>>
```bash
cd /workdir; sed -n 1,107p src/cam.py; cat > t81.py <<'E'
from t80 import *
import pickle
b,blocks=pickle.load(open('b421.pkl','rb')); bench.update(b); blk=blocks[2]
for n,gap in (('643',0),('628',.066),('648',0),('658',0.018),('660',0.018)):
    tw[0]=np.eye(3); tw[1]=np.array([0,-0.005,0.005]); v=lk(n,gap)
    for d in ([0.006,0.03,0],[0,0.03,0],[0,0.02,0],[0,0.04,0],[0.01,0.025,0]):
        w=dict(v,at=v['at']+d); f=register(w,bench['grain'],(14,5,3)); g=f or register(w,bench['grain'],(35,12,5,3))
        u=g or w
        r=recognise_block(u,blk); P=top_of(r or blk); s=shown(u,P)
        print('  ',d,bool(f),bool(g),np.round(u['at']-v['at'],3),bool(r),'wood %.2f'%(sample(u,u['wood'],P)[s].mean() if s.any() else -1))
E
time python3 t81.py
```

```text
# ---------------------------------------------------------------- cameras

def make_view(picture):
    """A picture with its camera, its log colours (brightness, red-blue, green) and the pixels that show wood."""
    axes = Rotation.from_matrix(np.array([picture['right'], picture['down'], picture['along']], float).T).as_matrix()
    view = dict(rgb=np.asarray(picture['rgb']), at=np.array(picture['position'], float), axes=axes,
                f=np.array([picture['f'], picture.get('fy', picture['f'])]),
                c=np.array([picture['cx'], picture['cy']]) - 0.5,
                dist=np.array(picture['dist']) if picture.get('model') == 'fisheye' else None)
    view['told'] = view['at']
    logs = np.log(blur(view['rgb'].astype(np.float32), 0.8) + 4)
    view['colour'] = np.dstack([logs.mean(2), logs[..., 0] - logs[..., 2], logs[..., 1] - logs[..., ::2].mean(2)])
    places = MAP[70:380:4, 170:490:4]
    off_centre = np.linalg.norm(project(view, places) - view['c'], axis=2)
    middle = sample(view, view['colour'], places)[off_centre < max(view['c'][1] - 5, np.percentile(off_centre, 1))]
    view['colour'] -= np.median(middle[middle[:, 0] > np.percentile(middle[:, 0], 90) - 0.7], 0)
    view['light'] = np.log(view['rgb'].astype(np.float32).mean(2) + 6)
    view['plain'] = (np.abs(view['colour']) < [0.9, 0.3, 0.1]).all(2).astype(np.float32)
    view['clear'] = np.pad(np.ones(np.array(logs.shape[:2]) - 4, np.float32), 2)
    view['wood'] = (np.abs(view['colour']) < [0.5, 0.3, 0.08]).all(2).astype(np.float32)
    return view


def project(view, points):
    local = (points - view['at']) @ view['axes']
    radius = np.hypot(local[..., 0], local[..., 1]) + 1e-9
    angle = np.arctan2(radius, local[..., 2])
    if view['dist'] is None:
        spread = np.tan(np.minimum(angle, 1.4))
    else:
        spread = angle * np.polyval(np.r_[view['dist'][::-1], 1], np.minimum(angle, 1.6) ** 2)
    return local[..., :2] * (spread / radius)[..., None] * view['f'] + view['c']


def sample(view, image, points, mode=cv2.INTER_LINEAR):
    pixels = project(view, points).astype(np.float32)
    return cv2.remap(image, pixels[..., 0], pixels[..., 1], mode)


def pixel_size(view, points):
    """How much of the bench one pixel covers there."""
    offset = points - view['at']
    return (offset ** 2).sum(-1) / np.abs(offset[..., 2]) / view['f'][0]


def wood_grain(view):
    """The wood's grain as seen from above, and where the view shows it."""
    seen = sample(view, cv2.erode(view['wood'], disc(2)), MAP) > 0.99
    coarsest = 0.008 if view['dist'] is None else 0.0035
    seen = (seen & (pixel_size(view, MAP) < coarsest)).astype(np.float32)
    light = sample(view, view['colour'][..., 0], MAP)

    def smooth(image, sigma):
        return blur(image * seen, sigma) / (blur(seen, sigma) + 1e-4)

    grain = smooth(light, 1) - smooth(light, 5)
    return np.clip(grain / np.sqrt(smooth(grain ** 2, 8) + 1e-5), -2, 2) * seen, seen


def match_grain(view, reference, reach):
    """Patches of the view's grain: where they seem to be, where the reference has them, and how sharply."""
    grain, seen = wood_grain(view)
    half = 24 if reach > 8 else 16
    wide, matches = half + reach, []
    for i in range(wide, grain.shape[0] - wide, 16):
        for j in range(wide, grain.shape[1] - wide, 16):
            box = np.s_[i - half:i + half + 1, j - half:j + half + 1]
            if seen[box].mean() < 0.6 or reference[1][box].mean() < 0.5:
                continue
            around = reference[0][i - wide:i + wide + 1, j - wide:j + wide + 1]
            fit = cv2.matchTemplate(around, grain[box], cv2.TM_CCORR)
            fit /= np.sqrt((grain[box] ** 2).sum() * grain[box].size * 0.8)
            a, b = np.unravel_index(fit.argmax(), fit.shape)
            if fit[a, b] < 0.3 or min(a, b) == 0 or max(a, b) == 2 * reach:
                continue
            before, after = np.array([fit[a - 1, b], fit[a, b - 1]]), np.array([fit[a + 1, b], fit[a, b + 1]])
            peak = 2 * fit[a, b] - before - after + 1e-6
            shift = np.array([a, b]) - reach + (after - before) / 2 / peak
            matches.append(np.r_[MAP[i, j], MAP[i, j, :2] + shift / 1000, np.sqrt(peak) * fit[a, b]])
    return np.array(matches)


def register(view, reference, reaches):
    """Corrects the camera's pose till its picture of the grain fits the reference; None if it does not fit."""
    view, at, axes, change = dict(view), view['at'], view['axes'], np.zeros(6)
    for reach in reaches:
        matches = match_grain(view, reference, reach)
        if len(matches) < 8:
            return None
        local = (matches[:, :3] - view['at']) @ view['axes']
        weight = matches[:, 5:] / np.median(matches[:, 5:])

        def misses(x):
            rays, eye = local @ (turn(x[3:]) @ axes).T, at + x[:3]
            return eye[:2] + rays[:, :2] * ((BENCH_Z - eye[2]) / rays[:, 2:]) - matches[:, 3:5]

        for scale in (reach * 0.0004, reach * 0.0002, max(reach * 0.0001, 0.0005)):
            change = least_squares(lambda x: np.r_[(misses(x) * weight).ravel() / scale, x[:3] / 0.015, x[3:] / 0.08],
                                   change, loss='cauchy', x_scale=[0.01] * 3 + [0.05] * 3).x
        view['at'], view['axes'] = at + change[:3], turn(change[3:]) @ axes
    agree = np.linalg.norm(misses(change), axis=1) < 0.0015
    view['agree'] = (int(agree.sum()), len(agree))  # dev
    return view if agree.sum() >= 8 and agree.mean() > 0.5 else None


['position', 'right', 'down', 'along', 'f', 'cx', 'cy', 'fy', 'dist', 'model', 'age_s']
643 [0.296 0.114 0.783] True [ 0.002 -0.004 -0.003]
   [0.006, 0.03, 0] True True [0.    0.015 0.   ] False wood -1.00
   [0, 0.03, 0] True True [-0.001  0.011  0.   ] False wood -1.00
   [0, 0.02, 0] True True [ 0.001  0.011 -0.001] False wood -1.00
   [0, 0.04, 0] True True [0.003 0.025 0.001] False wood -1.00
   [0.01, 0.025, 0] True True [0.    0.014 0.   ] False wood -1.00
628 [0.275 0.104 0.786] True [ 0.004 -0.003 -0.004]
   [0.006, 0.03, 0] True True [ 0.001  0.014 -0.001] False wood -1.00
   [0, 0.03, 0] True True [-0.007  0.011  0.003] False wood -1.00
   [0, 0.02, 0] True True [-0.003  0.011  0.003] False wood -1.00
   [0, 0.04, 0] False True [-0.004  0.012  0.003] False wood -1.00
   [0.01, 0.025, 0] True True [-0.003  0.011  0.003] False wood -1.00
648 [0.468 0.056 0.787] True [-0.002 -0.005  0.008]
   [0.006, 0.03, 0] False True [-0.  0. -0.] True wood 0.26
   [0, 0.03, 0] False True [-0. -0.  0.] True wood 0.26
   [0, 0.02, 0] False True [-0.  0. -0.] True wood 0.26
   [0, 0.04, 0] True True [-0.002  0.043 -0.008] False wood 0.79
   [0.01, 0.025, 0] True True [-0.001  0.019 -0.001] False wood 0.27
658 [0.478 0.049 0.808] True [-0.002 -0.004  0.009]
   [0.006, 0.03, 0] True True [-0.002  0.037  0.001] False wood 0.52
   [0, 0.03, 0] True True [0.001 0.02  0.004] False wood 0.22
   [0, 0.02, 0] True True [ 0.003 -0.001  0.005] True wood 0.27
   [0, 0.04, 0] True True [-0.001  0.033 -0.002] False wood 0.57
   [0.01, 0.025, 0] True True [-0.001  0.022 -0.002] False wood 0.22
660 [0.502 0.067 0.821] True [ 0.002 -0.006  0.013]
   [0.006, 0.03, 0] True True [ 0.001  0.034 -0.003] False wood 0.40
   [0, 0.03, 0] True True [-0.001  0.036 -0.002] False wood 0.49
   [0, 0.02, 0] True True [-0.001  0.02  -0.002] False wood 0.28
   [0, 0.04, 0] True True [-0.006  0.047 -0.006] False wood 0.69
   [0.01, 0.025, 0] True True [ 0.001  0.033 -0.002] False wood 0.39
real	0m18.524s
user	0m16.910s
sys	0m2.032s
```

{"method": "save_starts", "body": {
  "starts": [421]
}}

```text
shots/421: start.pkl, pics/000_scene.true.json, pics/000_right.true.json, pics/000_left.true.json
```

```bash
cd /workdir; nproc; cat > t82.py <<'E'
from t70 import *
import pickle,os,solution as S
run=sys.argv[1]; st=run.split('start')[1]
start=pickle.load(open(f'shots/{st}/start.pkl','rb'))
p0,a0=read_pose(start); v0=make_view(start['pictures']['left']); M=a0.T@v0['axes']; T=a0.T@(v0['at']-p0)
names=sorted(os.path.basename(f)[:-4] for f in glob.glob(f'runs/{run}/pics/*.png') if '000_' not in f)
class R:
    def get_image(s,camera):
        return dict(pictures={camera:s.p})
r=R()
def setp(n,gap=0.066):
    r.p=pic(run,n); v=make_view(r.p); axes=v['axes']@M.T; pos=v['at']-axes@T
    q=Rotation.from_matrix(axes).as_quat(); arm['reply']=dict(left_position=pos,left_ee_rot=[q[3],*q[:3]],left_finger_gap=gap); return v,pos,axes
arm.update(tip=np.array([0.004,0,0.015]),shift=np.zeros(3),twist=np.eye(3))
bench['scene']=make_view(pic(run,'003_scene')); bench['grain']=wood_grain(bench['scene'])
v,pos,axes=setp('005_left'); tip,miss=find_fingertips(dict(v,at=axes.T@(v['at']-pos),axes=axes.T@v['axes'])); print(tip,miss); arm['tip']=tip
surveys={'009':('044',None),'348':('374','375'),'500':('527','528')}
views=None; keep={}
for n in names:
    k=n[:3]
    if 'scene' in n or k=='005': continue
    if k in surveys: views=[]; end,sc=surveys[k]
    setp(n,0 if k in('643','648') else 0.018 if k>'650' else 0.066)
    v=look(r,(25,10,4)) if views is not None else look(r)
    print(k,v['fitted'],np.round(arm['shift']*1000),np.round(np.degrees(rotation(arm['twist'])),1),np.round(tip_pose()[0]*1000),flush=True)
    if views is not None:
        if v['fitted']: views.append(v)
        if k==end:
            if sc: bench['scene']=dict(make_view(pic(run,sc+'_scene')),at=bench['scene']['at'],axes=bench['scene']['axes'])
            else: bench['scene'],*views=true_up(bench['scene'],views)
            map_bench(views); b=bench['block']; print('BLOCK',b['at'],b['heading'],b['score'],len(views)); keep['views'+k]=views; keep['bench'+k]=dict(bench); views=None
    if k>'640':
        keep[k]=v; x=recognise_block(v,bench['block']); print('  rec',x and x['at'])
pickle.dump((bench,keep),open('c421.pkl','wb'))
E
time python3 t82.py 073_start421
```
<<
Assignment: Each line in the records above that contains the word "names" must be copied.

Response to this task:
names=sorted(os.path.basename(f)[:-4] for f in glob.glob(f'runs/{run}/pics/*.png') if '000_' not in f)
for n in names:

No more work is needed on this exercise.